この裏通りも昔は風俗店ばかりだったのに、今ではほとんどが飲食店になった。「力屋」の前まで来て中を覗くと――カウンターも客で埋まっている。ガラス越しに見える店長も、忙しそうに焼き場に張り付いていた。
(さて、どこへ行こうか)
お腹も減っていたので、あまり歩きたくはない。ほんの少しだけ迷ったけれど、「力屋」の斜め前にある「OLD SCOT」への階段を上がった。
ここは前から気になっていた店。
駅前のビルに同じ名前の店があったけれど、建て替えによりなくなってしまった。ここが移転先なのか確かめてみたい。以前知り合った女性が「ここはお料理も美味しいよ」と教えてくれたのに、行くことがなかったから……。
まだ六時を過ぎたばかりのせいか、店内に客の姿はなかった。
内装は明るく清潔感がある。一枚板のカウンターに座り、ジンビームをハイボールでもらう。
メニューを見るとALL500円の創作小皿料理が並んでいた。
(まずはこれからチャレンジしてみよう)
ハイボールを一口飲んで三品をオーダーした。
料理が来るまでにバッグから文庫本を取り出す。
今日の一冊は #アリバイ崩し承ります
本屋で手に取るのはミステリーばかりで、短編集が好きなこともあり、ドラマ化されるとは知らずに購入していた。

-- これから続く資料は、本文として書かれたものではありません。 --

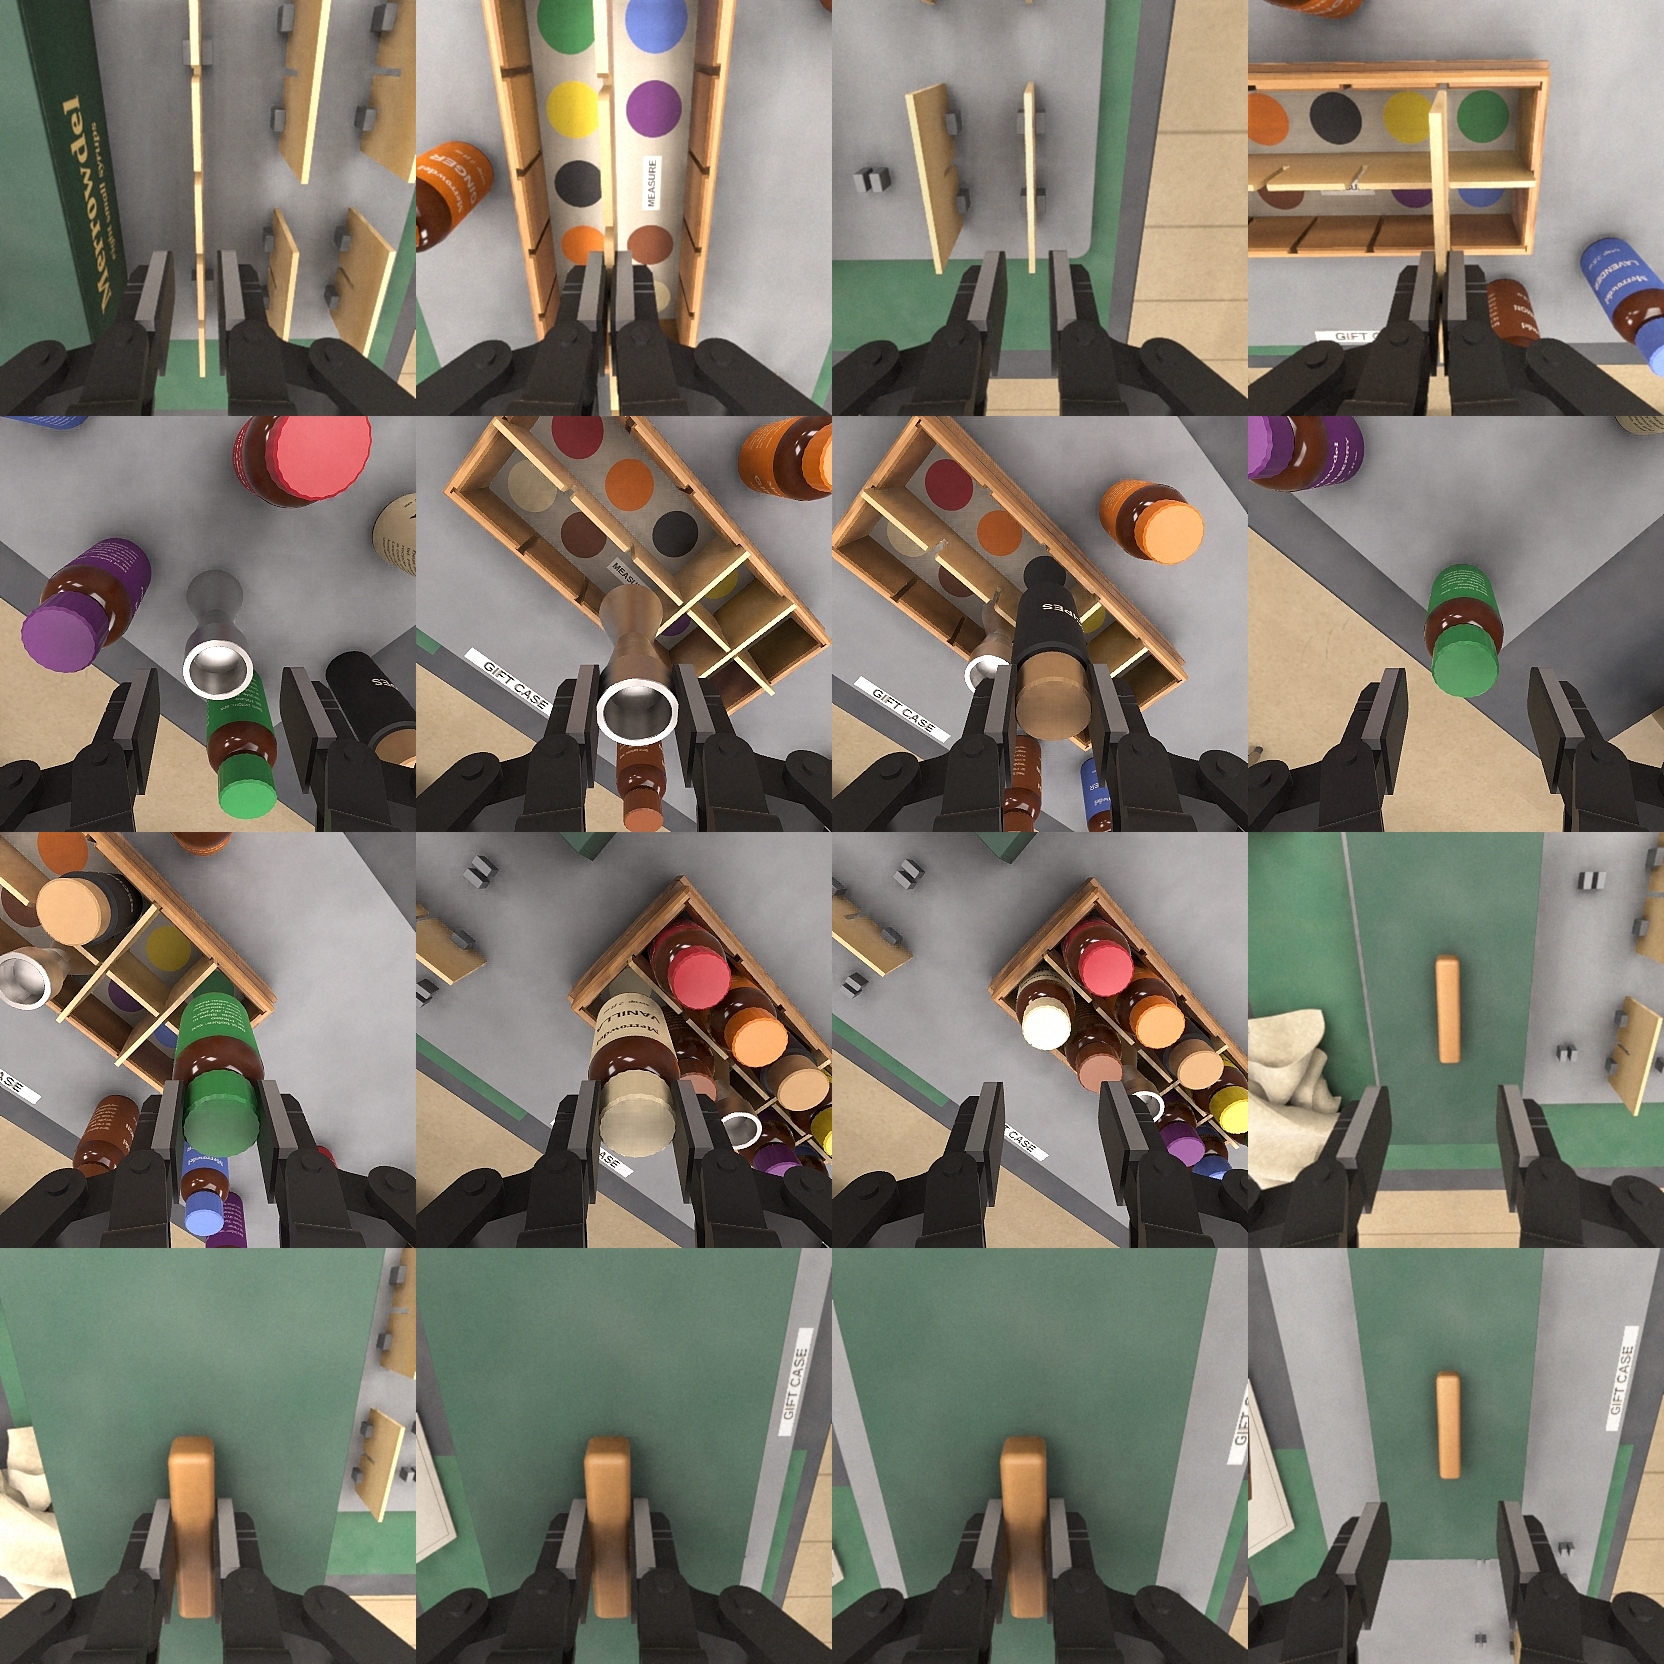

このお話の魅力はタイトルの通り、何といってもアリバイトリックを見破ること。
前半に提示された条件を基に、読者もアリバイ崩しを一緒に考えることが出来る構成になっている。
キリのいい所まで読んだらいったん本を閉じる。
頭の中で読んだ文章を整理しながら、アリバイの穴を考えていると料理がそっと出された。
生ハムとトマトのカルパッチョ。
生ハムの塩気とトマトの酸味のバランスがとてもいい。たっぷりと掛かったチーズと黒胡椒がアクセントになり、一口食べて思わず「美味いなぁ」と言ってしまった。
本を開く間もなく、料理が運ばれてくる。
カキのオイル煮。
一晩寝かしたのか、冷製のふっくらとした身に味がしっかりと染み込んでいる。にんにくと唐辛子が効いていて、これまた美味しい。
つけ合わせのクラッカーが全粒粉なのもポイント高し。
これは最後の一品も期待できそうだ。
イカスミ鶏ザンギ チリソース仕上げ。
創作料理っぽいものをと頼んだこの品も、期待通りの美味しさだった。
衣にイカスミを混ぜてあり、カリッと硬めに揚がったザンギを一口かじると独特の旨味が口に広がる。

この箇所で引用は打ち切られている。